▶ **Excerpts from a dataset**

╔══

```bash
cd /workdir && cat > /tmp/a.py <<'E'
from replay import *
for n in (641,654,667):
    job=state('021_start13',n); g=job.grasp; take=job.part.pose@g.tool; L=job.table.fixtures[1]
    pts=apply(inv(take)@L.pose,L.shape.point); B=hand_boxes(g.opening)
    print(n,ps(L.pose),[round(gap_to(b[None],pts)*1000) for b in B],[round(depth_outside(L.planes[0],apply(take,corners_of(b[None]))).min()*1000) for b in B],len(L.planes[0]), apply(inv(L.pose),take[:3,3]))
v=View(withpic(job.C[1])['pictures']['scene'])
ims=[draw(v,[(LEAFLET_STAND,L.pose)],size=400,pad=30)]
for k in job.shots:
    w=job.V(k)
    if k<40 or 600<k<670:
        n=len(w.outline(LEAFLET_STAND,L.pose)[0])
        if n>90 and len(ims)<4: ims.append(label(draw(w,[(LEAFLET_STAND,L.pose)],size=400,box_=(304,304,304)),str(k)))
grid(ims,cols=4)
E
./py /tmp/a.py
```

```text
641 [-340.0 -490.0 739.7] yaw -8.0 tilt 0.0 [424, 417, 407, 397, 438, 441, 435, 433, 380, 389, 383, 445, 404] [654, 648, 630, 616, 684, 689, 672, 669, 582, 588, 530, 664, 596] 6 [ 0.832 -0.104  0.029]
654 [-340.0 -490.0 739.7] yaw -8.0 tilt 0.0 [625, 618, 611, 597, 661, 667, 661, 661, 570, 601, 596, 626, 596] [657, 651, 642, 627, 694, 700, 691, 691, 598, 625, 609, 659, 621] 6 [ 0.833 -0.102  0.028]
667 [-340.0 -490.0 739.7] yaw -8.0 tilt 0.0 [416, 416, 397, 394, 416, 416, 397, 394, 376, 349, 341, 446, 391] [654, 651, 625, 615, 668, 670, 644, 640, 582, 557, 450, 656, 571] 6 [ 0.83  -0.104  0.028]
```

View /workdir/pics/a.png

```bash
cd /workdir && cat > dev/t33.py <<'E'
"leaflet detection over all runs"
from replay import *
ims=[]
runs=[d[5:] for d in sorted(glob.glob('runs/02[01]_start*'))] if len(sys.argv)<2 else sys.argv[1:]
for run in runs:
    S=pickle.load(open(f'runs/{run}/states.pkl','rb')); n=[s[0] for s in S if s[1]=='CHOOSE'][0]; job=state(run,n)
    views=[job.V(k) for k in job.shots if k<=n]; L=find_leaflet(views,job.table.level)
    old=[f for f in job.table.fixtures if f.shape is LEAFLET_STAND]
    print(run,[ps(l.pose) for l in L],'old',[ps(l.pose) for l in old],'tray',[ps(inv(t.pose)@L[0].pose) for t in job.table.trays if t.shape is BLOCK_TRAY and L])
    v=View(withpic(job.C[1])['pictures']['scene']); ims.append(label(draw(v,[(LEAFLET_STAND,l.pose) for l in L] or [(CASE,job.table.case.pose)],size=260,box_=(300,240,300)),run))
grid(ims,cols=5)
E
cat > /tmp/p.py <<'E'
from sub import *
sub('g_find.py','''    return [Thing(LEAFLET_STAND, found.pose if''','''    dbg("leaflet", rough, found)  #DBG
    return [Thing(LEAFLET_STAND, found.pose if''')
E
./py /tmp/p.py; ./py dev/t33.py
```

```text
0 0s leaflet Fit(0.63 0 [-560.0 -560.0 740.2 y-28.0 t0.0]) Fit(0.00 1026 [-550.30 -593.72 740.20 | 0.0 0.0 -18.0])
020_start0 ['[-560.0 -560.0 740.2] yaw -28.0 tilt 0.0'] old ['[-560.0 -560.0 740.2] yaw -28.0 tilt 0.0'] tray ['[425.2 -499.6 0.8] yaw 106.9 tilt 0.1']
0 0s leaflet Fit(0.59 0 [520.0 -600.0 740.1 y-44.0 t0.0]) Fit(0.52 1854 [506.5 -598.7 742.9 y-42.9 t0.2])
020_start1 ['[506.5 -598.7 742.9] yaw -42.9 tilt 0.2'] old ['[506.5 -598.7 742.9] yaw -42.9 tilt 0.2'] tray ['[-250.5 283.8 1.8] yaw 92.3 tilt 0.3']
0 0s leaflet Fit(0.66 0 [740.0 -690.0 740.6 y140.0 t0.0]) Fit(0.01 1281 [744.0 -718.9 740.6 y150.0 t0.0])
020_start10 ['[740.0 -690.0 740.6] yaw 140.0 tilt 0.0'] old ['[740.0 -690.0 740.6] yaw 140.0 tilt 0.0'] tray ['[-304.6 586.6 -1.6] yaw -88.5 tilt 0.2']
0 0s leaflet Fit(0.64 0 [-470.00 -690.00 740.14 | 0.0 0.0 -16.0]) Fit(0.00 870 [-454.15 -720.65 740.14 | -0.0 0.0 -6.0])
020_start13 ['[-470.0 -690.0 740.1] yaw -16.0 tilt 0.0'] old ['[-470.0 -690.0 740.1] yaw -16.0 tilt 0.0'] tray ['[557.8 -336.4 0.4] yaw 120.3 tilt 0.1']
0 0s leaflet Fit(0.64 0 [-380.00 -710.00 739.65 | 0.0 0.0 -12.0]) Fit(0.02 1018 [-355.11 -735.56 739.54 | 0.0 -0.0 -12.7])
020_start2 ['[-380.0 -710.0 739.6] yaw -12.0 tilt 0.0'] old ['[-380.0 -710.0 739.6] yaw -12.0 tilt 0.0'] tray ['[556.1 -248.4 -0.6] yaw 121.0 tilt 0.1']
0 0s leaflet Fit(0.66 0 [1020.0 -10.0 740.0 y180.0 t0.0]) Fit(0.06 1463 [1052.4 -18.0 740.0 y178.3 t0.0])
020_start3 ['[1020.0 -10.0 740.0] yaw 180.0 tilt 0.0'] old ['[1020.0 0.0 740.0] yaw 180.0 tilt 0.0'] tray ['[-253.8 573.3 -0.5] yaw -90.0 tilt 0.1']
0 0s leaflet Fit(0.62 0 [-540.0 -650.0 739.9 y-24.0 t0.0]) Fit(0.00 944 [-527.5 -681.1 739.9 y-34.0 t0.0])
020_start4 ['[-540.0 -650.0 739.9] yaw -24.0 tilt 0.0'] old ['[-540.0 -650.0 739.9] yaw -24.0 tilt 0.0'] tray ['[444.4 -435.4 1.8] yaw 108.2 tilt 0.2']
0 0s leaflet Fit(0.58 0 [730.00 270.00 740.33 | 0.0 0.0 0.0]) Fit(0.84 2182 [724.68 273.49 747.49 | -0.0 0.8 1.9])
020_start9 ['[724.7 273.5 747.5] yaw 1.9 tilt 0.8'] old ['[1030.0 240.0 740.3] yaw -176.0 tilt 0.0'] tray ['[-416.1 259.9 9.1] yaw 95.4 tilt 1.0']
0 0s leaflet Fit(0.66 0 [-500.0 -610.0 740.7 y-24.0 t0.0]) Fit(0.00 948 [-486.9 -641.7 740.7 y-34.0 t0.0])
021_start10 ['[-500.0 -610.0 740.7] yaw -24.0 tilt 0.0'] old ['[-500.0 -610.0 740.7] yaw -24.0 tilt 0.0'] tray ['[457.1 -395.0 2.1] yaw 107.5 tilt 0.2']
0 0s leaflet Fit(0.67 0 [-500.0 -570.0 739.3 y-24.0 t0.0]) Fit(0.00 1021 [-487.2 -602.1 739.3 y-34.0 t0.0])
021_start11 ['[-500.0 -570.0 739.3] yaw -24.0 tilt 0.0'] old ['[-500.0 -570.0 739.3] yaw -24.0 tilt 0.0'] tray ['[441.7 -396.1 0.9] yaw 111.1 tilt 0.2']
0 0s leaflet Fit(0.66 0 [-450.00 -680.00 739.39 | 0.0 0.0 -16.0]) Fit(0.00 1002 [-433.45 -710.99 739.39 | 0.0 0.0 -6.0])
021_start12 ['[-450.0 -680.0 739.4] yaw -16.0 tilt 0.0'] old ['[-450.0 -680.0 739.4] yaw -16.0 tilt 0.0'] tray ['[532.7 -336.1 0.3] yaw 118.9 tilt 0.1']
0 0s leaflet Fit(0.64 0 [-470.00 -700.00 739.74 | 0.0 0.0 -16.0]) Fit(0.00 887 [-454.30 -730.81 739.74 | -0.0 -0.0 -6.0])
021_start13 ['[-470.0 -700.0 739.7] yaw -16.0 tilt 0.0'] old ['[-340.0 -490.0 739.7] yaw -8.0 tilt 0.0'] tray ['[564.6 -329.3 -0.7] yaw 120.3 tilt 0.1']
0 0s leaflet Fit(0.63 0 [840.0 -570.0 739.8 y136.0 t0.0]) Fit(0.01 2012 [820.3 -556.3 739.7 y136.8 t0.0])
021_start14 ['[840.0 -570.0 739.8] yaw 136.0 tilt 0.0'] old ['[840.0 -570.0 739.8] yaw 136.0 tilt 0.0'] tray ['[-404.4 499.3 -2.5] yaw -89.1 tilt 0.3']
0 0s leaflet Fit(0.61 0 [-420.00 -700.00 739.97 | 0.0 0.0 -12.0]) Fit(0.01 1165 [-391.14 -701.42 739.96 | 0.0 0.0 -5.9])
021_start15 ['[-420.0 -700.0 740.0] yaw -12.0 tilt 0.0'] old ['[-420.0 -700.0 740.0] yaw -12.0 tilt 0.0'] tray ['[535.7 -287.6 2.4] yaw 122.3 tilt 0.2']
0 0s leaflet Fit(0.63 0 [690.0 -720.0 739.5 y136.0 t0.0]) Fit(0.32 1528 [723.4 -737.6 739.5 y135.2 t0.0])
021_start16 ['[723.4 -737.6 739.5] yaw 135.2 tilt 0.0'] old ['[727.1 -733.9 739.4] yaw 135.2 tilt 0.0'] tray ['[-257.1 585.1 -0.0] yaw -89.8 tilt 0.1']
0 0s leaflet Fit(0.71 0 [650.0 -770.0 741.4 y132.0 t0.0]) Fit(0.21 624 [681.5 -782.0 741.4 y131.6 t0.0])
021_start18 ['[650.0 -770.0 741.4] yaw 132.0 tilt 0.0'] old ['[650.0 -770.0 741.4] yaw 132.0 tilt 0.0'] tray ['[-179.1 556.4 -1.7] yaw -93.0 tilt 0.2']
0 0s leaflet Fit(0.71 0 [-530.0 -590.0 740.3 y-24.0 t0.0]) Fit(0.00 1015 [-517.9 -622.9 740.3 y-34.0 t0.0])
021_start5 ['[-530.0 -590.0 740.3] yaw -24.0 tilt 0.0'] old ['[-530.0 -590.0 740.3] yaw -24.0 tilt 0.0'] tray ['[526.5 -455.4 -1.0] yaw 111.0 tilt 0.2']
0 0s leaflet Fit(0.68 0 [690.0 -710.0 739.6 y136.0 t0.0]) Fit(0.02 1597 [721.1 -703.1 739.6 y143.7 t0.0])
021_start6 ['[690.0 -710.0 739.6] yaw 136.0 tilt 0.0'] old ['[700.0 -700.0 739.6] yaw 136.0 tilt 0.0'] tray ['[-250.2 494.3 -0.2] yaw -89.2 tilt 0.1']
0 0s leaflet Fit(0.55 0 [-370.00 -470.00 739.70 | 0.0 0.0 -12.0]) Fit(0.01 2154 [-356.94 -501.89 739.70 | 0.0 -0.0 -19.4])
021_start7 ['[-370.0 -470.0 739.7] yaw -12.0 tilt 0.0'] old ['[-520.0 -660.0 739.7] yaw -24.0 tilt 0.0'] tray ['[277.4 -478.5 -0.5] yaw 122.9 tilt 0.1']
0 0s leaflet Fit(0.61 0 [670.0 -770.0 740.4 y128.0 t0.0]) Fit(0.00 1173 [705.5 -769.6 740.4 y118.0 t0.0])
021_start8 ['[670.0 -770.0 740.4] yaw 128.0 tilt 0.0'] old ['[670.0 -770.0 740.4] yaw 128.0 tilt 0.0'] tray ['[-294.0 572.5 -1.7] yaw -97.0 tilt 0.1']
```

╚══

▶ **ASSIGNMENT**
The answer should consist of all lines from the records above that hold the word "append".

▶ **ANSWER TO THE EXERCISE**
        if n>90 and len(ims)<4: ims.append(label(draw(w,[(LEAFLET_STAND,L.pose)],size=400,box_=(304,304,304)),str(k)))
    v=View(withpic(job.C[1])['pictures']['scene']); ims.append(label(draw(v,[(LEAFLET_STAND,l.pose) for l in L] or [(CASE,job.table.case.pose)],size=260,box_=(300,240,300)),run))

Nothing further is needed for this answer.